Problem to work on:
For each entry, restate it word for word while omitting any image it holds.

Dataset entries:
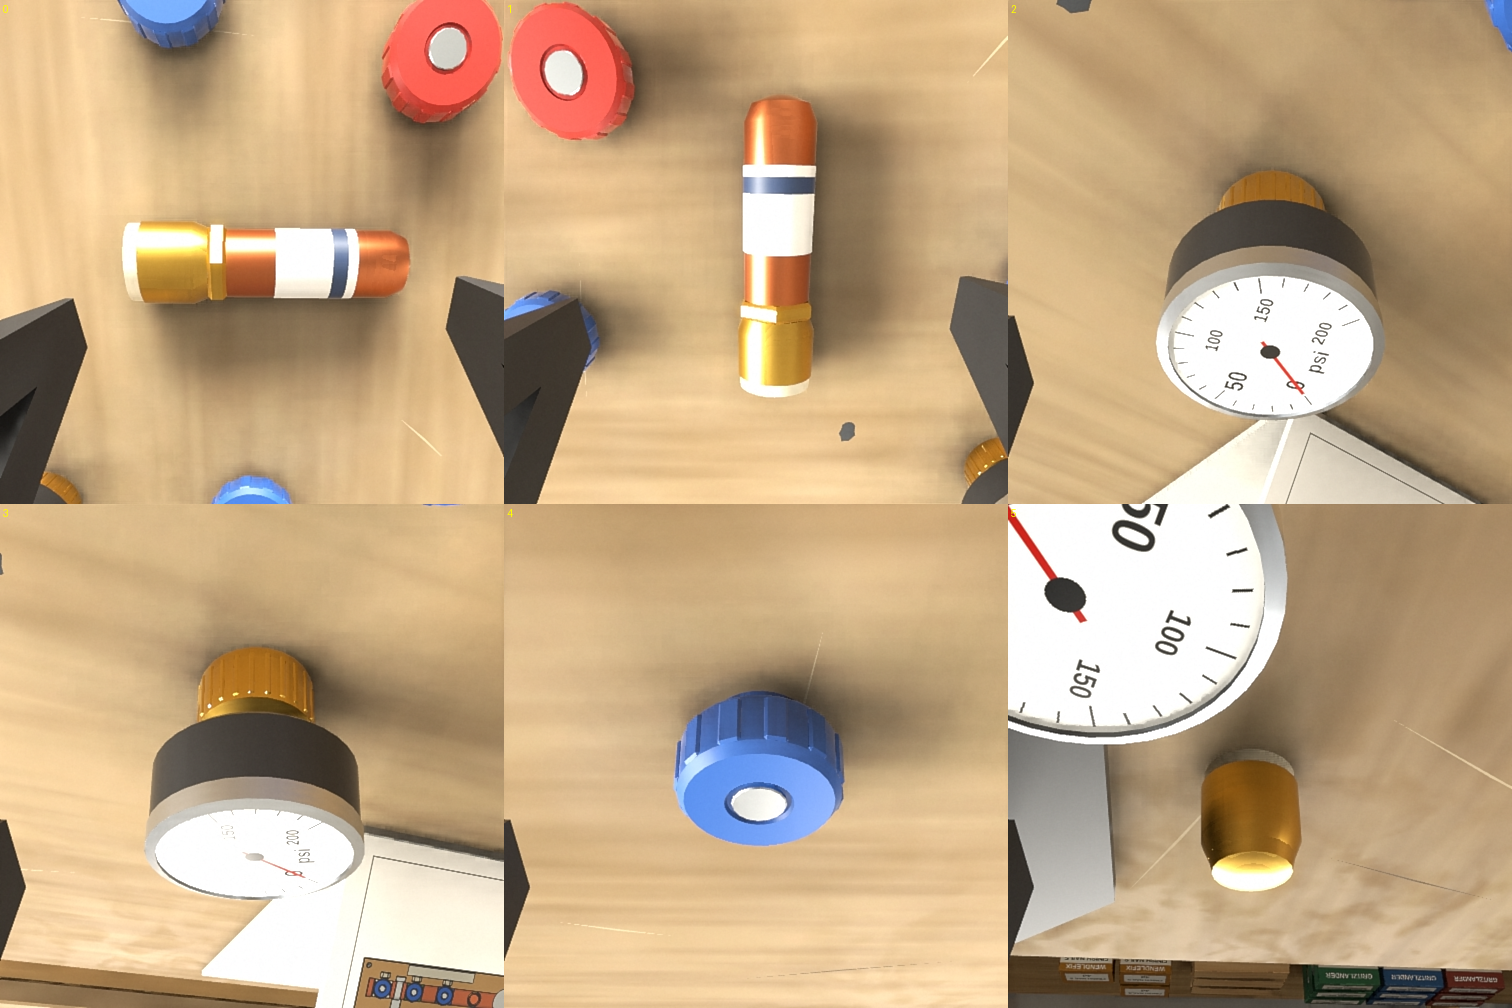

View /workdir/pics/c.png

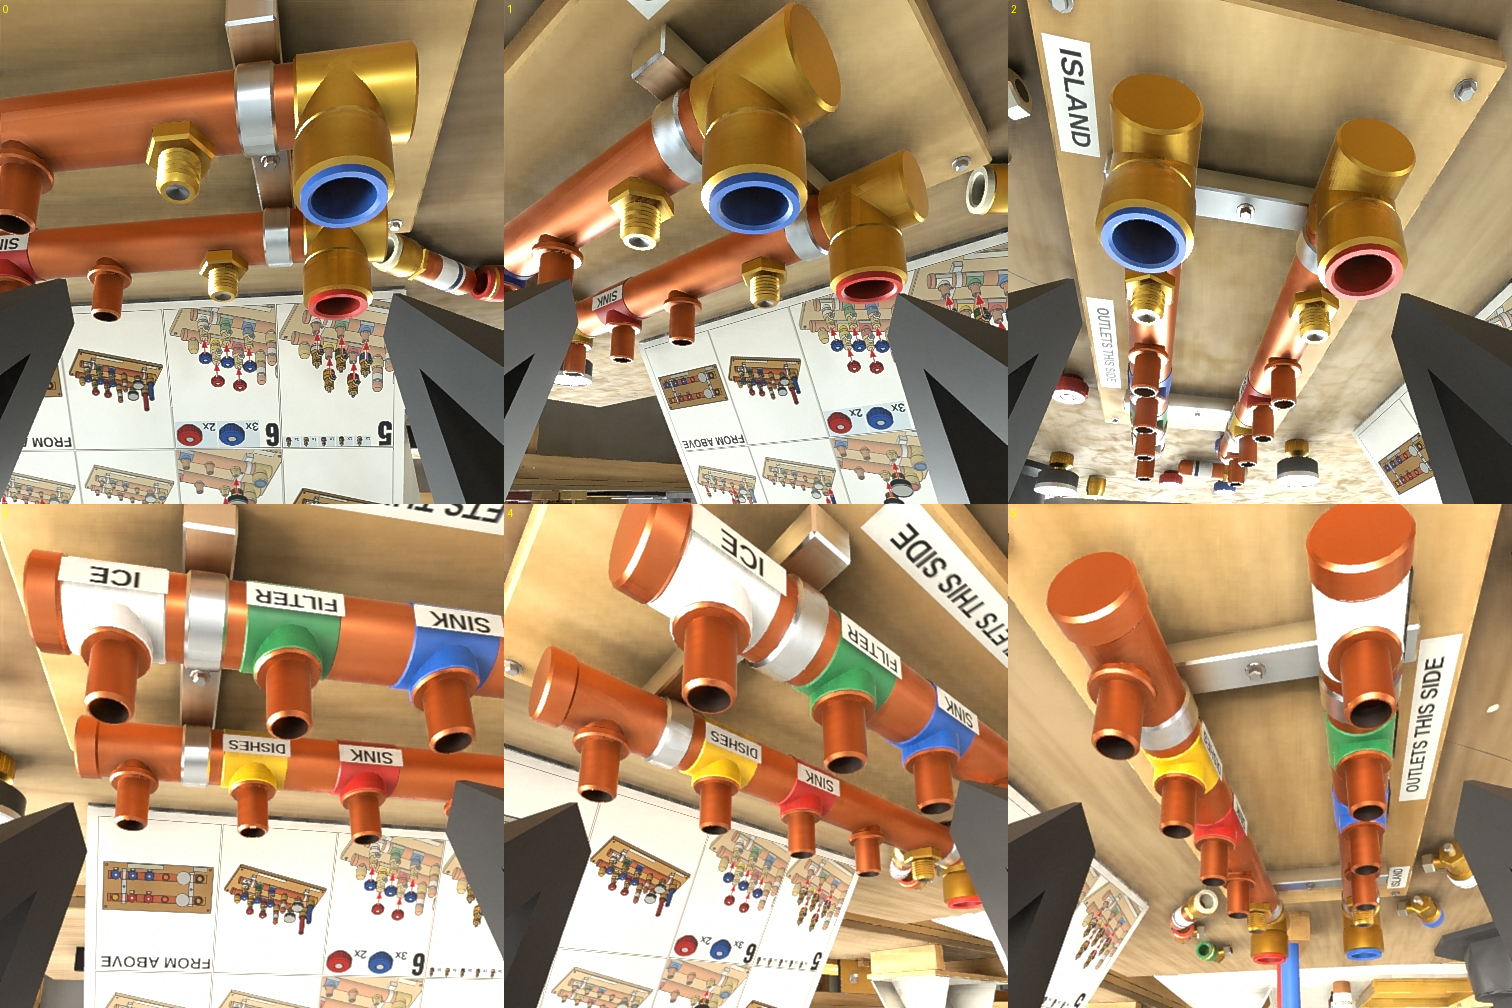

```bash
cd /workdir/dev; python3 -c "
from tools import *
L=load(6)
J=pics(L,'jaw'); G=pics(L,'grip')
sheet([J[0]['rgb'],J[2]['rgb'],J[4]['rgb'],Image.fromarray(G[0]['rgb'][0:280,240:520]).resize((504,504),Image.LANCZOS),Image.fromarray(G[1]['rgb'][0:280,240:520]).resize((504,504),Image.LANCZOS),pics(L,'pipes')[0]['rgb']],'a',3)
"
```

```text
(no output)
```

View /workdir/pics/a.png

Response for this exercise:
View /workdir/pics/c.png


```bash
cd /workdir/dev; python3 -c "
from tools import *
L=load(6)
J=pics(L,'jaw'); G=pics(L,'grip')
sheet([J[0]['rgb'],J[2]['rgb'],J[4]['rgb'],Image.fromarray(G[0]['rgb'][0:280,240:520]).resize((504,504),Image.LANCZOS),Image.fromarray(G[1]['rgb'][0:280,240:520]).resize((504,504),Image.LANCZOS),pics(L,'pipes')[0]['rgb']],'a',3)
"
```

```text
(no output)
```

View /workdir/pics/a.png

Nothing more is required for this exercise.